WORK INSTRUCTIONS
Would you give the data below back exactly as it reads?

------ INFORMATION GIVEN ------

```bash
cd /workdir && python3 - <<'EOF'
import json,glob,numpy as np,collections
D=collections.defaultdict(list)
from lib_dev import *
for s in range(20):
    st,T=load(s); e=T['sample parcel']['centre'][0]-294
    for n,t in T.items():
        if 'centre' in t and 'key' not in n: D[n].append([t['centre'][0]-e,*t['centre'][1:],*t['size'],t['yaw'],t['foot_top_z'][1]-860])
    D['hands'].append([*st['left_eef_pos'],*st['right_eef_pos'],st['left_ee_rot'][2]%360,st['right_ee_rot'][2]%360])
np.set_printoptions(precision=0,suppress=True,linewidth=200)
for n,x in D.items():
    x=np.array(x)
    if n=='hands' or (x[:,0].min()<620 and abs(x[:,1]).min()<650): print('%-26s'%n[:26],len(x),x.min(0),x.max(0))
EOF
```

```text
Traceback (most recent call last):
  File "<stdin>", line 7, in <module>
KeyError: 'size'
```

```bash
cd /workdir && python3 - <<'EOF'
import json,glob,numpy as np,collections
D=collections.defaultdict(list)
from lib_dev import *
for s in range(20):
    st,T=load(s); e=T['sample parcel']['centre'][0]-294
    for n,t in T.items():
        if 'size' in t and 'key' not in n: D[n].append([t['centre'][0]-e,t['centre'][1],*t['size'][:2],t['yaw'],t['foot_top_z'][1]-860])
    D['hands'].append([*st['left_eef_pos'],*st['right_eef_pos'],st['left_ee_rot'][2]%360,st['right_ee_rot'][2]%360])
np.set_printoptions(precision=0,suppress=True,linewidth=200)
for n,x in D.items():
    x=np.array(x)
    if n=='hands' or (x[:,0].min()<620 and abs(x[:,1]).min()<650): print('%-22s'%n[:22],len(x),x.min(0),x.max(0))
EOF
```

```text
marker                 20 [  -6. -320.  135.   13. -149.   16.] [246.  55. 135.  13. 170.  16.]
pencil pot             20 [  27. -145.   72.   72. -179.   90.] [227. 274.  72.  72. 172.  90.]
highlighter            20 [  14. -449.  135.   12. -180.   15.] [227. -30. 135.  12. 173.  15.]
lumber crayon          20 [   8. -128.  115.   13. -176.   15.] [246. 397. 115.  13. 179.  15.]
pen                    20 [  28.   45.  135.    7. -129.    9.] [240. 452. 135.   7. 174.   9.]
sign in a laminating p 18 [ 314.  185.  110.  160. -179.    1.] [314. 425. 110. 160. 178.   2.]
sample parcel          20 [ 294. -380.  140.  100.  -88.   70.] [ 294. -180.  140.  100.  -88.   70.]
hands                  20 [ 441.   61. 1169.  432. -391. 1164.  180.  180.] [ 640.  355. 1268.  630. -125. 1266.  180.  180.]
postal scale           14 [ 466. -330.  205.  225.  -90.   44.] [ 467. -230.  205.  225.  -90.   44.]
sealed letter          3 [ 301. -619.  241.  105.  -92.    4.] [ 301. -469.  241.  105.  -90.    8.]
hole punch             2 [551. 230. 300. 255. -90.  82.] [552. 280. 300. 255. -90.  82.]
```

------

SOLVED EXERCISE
```bash
cd /workdir && python3 - <<'EOF'
import json,glob,numpy as np,collections
D=collections.defaultdict(list)
from lib_dev import *
for s in range(20):
    st,T=load(s); e=T['sample parcel']['centre'][0]-294
    for n,t in T.items():
        if 'centre' in t and 'key' not in n: D[n].append([t['centre'][0]-e,*t['centre'][1:],*t['size'],t['yaw'],t['foot_top_z'][1]-860])
    D['hands'].append([*st['left_eef_pos'],*st['right_eef_pos'],st['left_ee_rot'][2]%360,st['right_ee_rot'][2]%360])
np.set_printoptions(precision=0,suppress=True,linewidth=200)
for n,x in D.items():
    x=np.array(x)
    if n=='hands' or (x[:,0].min()<620 and abs(x[:,1]).min()<650): print('%-26s'%n[:26],len(x),x.min(0),x.max(0))
EOF
```

```text
Traceback (most recent call last):
  File "<stdin>", line 7, in <module>
KeyError: 'size'
```

```bash
cd /workdir && python3 - <<'EOF'
import json,glob,numpy as np,collections
D=collections.defaultdict(list)
from lib_dev import *
for s in range(20):
    st,T=load(s); e=T['sample parcel']['centre'][0]-294
    for n,t in T.items():
        if 'size' in t and 'key' not in n: D[n].append([t['centre'][0]-e,t['centre'][1],*t['size'][:2],t['yaw'],t['foot_top_z'][1]-860])
    D['hands'].append([*st['left_eef_pos'],*st['right_eef_pos'],st['left_ee_rot'][2]%360,st['right_ee_rot'][2]%360])
np.set_printoptions(precision=0,suppress=True,linewidth=200)
for n,x in D.items():
    x=np.array(x)
    if n=='hands' or (x[:,0].min()<620 and abs(x[:,1]).min()<650): print('%-22s'%n[:22],len(x),x.min(0),x.max(0))
EOF
```

```text
marker                 20 [  -6. -320.  135.   13. -149.   16.] [246.  55. 135.  13. 170.  16.]
pencil pot             20 [  27. -145.   72.   72. -179.   90.] [227. 274.  72.  72. 172.  90.]
highlighter            20 [  14. -449.  135.   12. -180.   15.] [227. -30. 135.  12. 173.  15.]
lumber crayon          20 [   8. -128.  115.   13. -176.   15.] [246. 397. 115.  13. 179.  15.]
pen                    20 [  28.   45.  135.    7. -129.    9.] [240. 452. 135.   7. 174.   9.]
sign in a laminating p 18 [ 314.  185.  110.  160. -179.    1.] [314. 425. 110. 160. 178.   2.]
sample parcel          20 [ 294. -380.  140.  100.  -88.   70.] [ 294. -180.  140.  100.  -88.   70.]
hands                  20 [ 441.   61. 1169.  432. -391. 1164.  180.  180.] [ 640.  355. 1268.  630. -125. 1266.  180.  180.]
postal scale           14 [ 466. -330.  205.  225.  -90.   44.] [ 467. -230.  205.  225.  -90.   44.]
sealed letter          3 [ 301. -619.  241.  105.  -92.    4.] [ 301. -469.  241.  105.  -90.    8.]
hole punch             2 [551. 230. 300. 255. -90.  82.] [552. 280. 300. 255. -90.  82.]
```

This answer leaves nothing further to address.